Entgegen der klägerischen Auffassung genügt der Vortrag in der Klageschrift - dort S. 10 ff. - nicht, um die subjektiven Voraussetzungen einer Haftung der Beklagten zu begründen oder eine sekundäre Darlegungslast der Beklagten auszulösen. Es fehlt an ausreichendem Vortrag, welcher Repräsentant der Beklagten eine Täuschung im Typgenehmigungsverfahren angeordnet oder wissentlich und willentlich hingenommen hat. Nicht behelflich sind die klägerischen Ausführungen zu verantwortlichen Personen bei der V AG. Der hiesige Motor ist nicht von der V AG hergestellt worden; für ein verwerfliches Verhalten des Mutterkonzerns hat die Beklagte als Tochterkonzern nicht einzustehen (vgl. BGH, Urteil vom 25.11.2021 – VII ZR 238/20, juris). Soweit der Kläger auf S. 15 der Klagebegründung behauptet, Herr Dr. L als Teamleiter des Bereichs "Abgasnachbehandlung" habe im Juli 2008 darauf hingewiesen, dass eine Minderdosierung von Harnstoff als Sparmaßnahme "ein eindeutiges Defeat Device und nicht zulässig sei", führt dies zu keiner Haftung der Beklagten aus § 826 BGB. Denn es wird nicht vorgetragen, welches Organ oder welche verantwortliche Person bei der Beklagten den Einbau des kleineren SCR-Katalysators angeordnet hat. Soweit der Kläger nur auf S. 20 der Klageschrift bezogen auf die Beklagte ausführt, Herr S habe für die Beklagte selbst die "meisten EG-Konformitätsbescheinigungen unterschrieben und dabei positiv gewusst, dass die Fahrzeuge auf der Straße die jeweiligen Grenzwert der jeweiligen EURO-Norm nie erreichen würden" ist dieser Vortrag wegen seiner Allgemeinheit ohne Bezug zu dem hier in Rede stehenden Fahrzeug. Zudem beschränkt sich der Vortrag auf die Behauptung, aus Gewinnsucht seien "der kleinere SCR-Katalysator sowie 4- und 6- Lochdüsen und keine teuren Kegeldüsen verbaut worden", wobei der Bezug auf konkret benannte verantwortliche Personen bei der Beklagten fehlt.

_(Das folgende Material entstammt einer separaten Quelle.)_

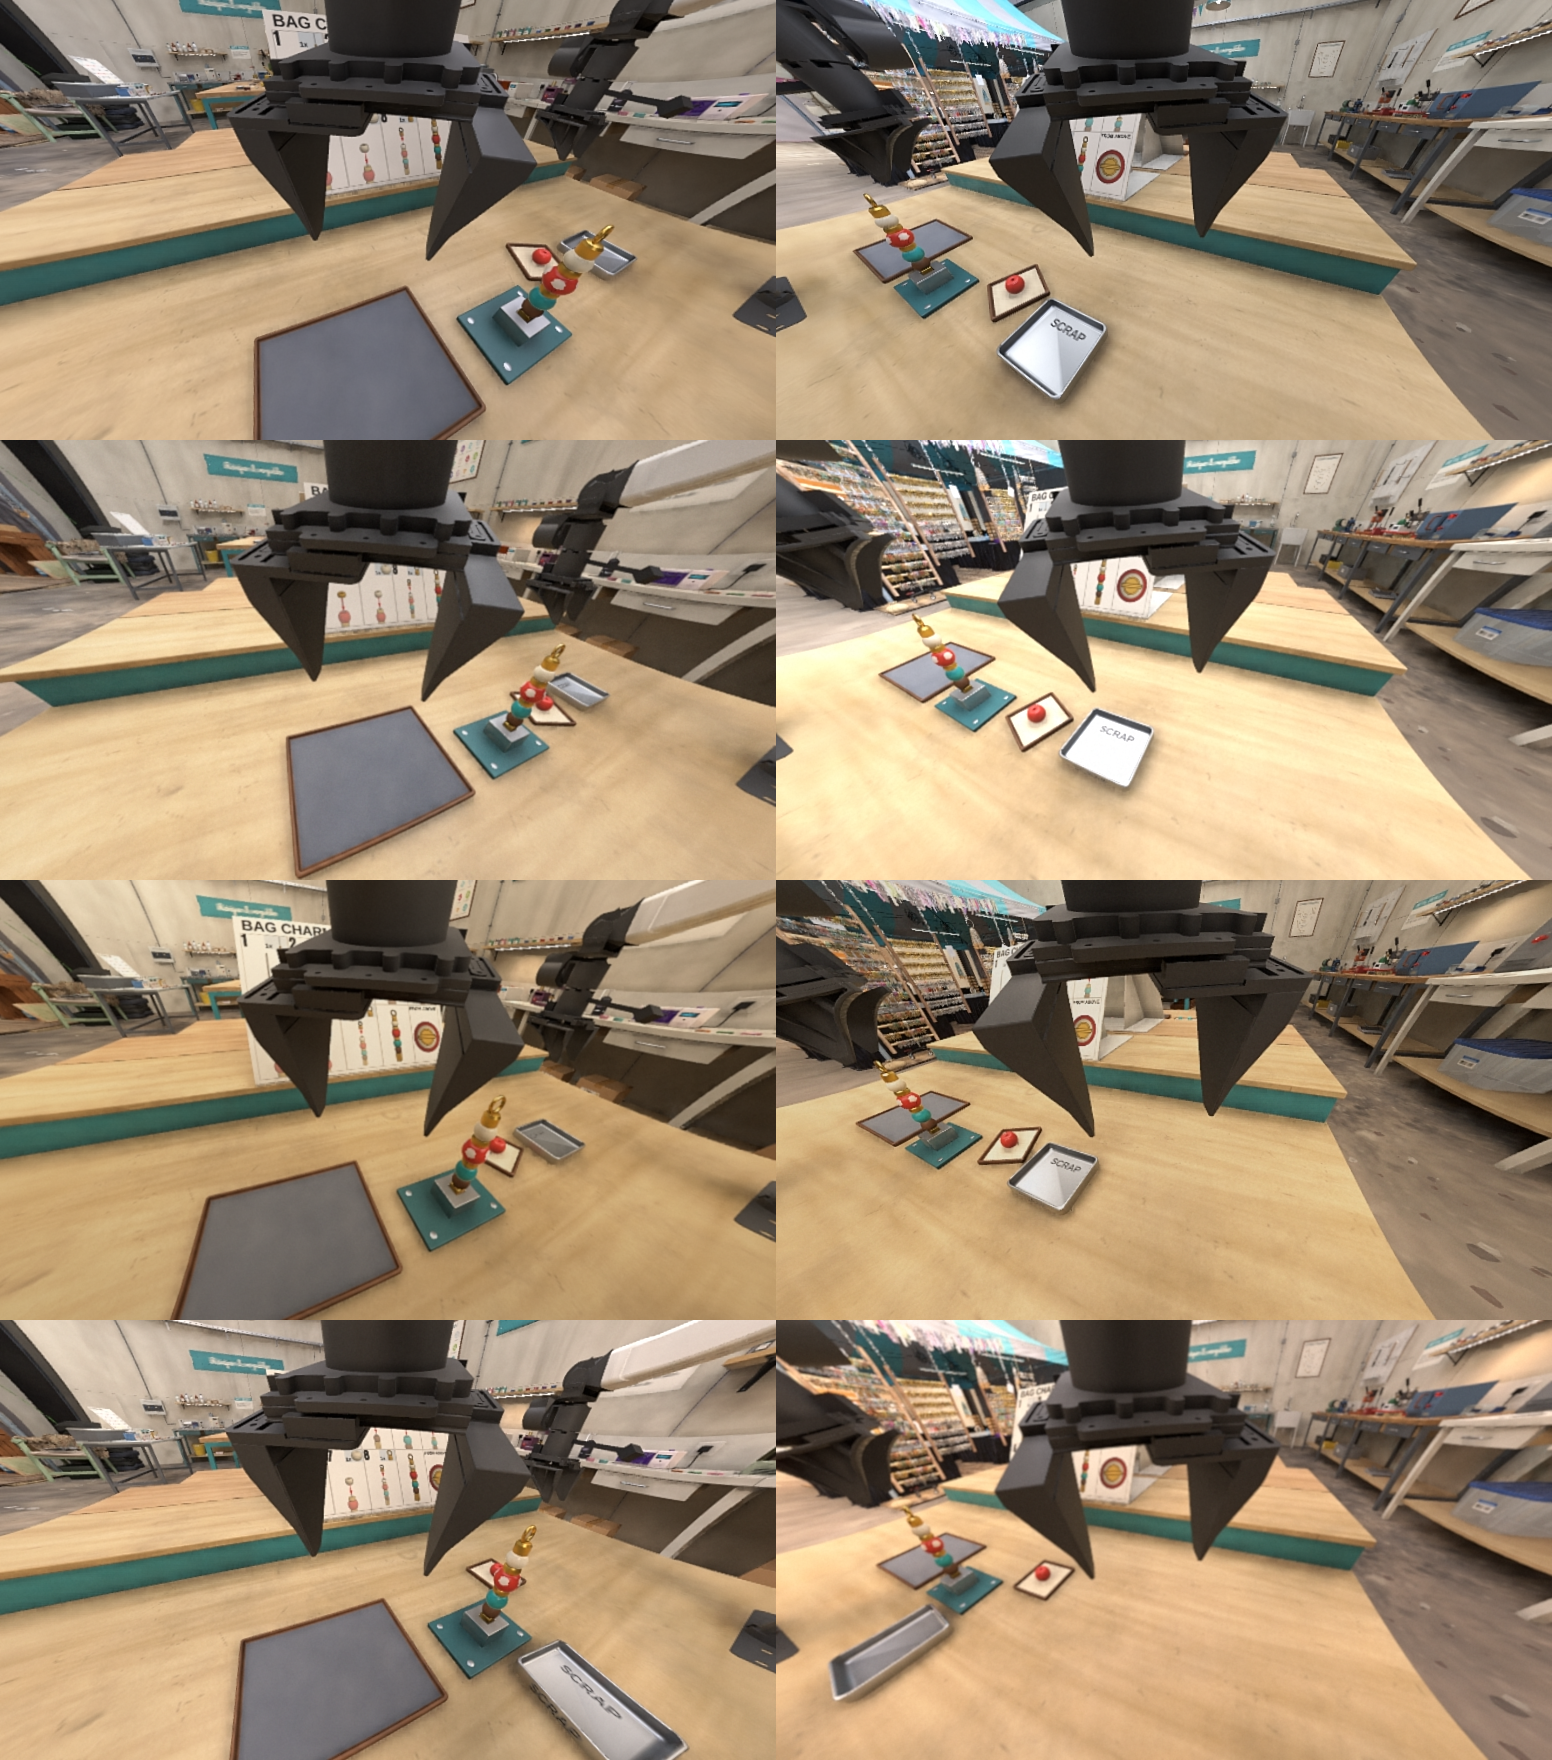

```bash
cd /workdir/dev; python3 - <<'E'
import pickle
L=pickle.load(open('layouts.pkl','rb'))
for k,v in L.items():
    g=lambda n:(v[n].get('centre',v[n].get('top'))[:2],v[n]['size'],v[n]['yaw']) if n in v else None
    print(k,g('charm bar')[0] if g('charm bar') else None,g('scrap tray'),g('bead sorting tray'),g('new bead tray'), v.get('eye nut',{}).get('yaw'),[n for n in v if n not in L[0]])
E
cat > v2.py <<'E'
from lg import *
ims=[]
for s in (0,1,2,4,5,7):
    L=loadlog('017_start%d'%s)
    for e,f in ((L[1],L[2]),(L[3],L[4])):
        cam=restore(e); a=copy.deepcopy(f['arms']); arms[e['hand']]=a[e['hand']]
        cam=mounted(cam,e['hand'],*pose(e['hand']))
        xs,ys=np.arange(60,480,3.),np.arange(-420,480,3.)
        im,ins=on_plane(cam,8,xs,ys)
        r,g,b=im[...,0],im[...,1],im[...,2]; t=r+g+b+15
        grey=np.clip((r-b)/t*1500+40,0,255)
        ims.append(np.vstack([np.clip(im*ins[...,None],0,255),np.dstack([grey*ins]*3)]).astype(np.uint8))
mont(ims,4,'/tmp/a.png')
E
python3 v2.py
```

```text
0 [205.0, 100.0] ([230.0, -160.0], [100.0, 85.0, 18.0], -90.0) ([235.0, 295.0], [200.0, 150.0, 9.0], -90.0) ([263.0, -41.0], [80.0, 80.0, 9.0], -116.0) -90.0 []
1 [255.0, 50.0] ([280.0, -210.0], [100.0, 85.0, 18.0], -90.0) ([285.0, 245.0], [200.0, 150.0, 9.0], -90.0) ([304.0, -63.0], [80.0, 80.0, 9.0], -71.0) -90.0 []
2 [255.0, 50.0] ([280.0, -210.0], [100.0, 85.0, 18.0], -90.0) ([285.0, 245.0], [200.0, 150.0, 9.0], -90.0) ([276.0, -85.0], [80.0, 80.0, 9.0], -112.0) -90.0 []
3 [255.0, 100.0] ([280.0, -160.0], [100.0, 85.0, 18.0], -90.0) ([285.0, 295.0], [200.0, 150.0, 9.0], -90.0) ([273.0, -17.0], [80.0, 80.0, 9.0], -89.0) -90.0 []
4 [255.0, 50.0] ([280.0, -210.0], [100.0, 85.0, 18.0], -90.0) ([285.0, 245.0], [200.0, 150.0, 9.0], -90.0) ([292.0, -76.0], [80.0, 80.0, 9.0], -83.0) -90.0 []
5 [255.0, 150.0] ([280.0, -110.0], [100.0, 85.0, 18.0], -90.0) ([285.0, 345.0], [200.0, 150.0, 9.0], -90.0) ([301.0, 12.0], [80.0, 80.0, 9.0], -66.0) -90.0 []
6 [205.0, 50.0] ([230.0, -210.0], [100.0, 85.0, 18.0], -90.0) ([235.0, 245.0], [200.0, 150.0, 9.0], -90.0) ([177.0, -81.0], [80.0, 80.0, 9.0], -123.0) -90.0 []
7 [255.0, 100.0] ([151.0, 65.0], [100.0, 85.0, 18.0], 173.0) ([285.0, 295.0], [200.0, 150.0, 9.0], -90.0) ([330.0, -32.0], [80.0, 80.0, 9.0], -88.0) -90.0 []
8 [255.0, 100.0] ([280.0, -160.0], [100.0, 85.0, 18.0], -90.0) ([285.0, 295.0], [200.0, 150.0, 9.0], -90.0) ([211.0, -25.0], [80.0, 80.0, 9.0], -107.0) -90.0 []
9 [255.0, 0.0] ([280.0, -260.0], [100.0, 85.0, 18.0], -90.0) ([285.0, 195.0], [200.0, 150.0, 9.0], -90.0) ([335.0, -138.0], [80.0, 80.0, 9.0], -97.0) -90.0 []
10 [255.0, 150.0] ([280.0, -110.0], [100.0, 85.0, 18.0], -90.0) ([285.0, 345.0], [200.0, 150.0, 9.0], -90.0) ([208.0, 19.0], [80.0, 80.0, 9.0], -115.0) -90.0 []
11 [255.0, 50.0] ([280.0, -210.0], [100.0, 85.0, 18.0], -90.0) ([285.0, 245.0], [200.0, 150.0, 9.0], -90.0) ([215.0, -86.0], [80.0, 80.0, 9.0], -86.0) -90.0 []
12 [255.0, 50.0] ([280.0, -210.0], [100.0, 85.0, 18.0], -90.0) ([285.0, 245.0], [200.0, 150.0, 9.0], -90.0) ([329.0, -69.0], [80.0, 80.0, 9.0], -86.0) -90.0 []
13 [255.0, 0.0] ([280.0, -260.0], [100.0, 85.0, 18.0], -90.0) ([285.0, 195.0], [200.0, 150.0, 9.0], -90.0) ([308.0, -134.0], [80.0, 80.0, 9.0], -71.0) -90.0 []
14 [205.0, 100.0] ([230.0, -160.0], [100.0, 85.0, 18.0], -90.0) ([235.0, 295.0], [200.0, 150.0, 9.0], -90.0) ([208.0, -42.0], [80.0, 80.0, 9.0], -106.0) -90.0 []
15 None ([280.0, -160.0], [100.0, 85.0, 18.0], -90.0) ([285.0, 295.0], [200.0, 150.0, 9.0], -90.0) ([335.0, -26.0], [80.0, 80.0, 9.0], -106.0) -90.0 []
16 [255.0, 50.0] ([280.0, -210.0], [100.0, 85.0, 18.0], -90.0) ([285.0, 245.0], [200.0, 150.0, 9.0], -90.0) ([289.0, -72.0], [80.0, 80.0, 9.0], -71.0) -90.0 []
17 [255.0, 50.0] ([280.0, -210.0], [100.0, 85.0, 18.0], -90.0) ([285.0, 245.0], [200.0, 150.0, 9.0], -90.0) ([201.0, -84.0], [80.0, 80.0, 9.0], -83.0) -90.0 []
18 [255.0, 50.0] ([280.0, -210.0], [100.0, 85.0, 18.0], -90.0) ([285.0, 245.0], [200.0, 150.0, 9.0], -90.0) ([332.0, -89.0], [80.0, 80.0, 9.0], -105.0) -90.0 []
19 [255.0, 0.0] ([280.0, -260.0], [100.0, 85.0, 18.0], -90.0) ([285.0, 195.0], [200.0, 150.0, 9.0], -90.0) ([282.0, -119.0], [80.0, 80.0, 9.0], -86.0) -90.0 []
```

Die Berufung war daher mit der sich aus § 97 Abs. 1 ZPO ergebenden Kostenfolge zurückzuweisen.
Sonstiger Langtext
Berichtigungsbeschluss vom 11.07.2022:
Der Beschluss des Oberlandesgerichts Jena - 1. Zivilsenat - vom 30.05.2022 wird in den Gründen wie folgt berichtigt:
Bei der jeweils aufgeführten Fahrgestellnummer „…“ heißt es richtigerweise „…“.
Der weitergehende Berichtigungsantrag der Beklagten vom 17.06.2022 wird zurückgewiesen.
Gründe
Hinsichtlich der Fahrgestellnummer liegt ein offensichtliches Diktat- oder Schreibversehen vor, § 319 ZPO.
Die Angabe der internen Bezeichnung „…“ war indes nicht zu berichtigen. Dem Inhalt der Klageerwiderung auf S. 7 kann nicht der Inhalt entnommen werden, dass die Beklagte der vom Kläger vorgetragenen internen Bezeichnung widerspricht. Es wird weder ausdrücklich noch konkludent vorgetragen, dass die interne Bezeichnung des Motors nicht „…“ lautet.